Pourquoi l’énergie est-elle selon vous un secteur à fort potentiel ?

Parce qu’il est en pleine transformation, entre consolidation de filières industrielles et nouveaux métiers autour de l’agrégation de données, des services d’efficacité énergétique, des effacements… Travailler sur la réorganisation de la chaîne de valeur de l’énergie est simplement passionnant

Quelles sont les évolutions actuelles que vous observez sur le marché de l’énergie ?

Le marché de l’énergie évolue en fonction de deux tendances de fond :

    • la fin d’un système vertical et centralisé de production et de distribution de l’énergie, au profit de sources diversifiées et localisées (citons par exemple l’énergie photovoltaïque qui a l’avantage d’être une ressource alternative, renouvelable, produite et utilisée sur place),
    • une croissance continue des besoins énergétiques mondiaux attendue jusqu’en 2050, en particulier dans les villes qui poussent à accélérer les politiques ou actions d’efficacité énergétique.

A lire également : Secteur de l’énergie en France : faites le plein… de chiffres clés !


Quels sont les défis des acteurs du marché pour aborder cette nouvelle donne ?
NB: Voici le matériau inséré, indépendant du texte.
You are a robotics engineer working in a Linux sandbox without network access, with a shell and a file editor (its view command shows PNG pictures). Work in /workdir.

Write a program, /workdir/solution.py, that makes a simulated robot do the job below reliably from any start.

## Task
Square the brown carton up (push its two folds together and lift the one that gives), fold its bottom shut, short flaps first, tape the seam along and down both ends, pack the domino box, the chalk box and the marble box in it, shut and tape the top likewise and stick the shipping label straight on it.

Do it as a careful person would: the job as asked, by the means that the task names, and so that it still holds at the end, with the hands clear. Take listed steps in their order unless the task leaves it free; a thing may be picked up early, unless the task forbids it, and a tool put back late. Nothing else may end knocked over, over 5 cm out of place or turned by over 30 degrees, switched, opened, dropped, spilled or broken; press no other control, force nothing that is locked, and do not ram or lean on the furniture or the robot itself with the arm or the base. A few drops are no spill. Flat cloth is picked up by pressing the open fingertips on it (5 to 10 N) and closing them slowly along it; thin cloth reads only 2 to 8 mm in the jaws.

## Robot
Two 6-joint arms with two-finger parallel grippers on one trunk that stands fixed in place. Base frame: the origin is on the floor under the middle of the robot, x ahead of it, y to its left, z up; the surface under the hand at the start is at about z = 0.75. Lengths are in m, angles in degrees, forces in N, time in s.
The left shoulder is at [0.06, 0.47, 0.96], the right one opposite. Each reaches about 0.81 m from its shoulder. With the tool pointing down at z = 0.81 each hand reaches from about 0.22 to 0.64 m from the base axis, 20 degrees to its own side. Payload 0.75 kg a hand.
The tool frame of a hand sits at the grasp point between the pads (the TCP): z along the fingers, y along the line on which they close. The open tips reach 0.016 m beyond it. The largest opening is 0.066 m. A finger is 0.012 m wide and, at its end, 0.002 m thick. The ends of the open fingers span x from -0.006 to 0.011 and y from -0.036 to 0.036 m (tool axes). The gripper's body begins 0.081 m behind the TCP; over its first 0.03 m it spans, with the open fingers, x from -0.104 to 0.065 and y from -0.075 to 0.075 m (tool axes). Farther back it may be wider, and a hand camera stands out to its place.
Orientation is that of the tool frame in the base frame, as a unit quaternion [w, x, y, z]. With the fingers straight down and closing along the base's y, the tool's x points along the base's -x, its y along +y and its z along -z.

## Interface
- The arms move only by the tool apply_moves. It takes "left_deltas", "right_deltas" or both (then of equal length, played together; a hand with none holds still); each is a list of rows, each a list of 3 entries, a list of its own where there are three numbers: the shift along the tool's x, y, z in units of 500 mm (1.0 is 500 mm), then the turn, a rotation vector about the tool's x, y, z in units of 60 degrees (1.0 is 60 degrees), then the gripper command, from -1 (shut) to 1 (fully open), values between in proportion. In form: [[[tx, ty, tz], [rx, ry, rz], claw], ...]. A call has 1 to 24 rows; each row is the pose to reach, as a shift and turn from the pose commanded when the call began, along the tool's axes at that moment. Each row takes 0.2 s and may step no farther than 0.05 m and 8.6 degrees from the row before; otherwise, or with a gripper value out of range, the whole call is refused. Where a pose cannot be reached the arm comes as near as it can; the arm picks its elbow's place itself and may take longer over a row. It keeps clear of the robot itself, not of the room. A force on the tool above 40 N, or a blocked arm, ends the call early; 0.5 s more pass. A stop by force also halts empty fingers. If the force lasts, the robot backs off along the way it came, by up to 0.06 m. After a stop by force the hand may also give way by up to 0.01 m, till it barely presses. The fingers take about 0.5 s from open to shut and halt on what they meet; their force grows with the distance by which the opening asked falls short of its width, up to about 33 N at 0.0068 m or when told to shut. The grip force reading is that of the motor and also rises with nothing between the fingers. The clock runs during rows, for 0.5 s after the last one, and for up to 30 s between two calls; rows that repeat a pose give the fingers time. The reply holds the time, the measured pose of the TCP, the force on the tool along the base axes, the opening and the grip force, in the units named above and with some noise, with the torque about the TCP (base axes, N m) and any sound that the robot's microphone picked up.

Nous sommes arrivés au bout d’un cycle dont les pas de temps sont de plus en plus courts. Un nouveau cycle démarre qui implique une manière de nouvelle de produire et distribuer l’énergie. Les défis sont nombreux.
Citons par exemple :

    • la décentralisation et la multiplication des acteurs de l’énergie conduisant à une déréglementation des tarifs (dont les usagers qui changent de fournisseurs sont les premiers bénéficiaires),
    • le rapprochement géographique inéluctable des zones de production et de consommation, ce qui évite des déperditions d’énergie entre deux lieux éloignés et des délais de livraison plus longs,
    • les investissements dans les sources actuelles d’énergie pour les mutualiser et optimiser leur rendement grâce à la digitalisation. On peut noter la performance des appareils communicants et capteurs intelligents, qui détectent les besoins ou surplus en énergie des bâtiments reliés entre eux et répartissent ainsi à moindres coûts les ressources disponibles.
    • la sécurité informatique, notamment avec la data énergétique collectée auprès des clients finaux, pour comprendre leurs besoins et usages et mesurer leur efficacité énergétique. Elle doit être prise en compte afin de garantir aux usagers le respect de leurs données personnelles et la non divulgation d’informations nominatives liées à leur consommation énergétique.

Quels sont les premiers changements à intégrer ?

Le premier pas est la prise en compte du cadre régulatoire et réglementaire, dont la loi de transition énergétique. Ensuite, vient la transformation numérique et l’exploitation des données, à des fins d’excellence opérationnelle ; c’est la priorité n°1 pour 81 % de nos clients.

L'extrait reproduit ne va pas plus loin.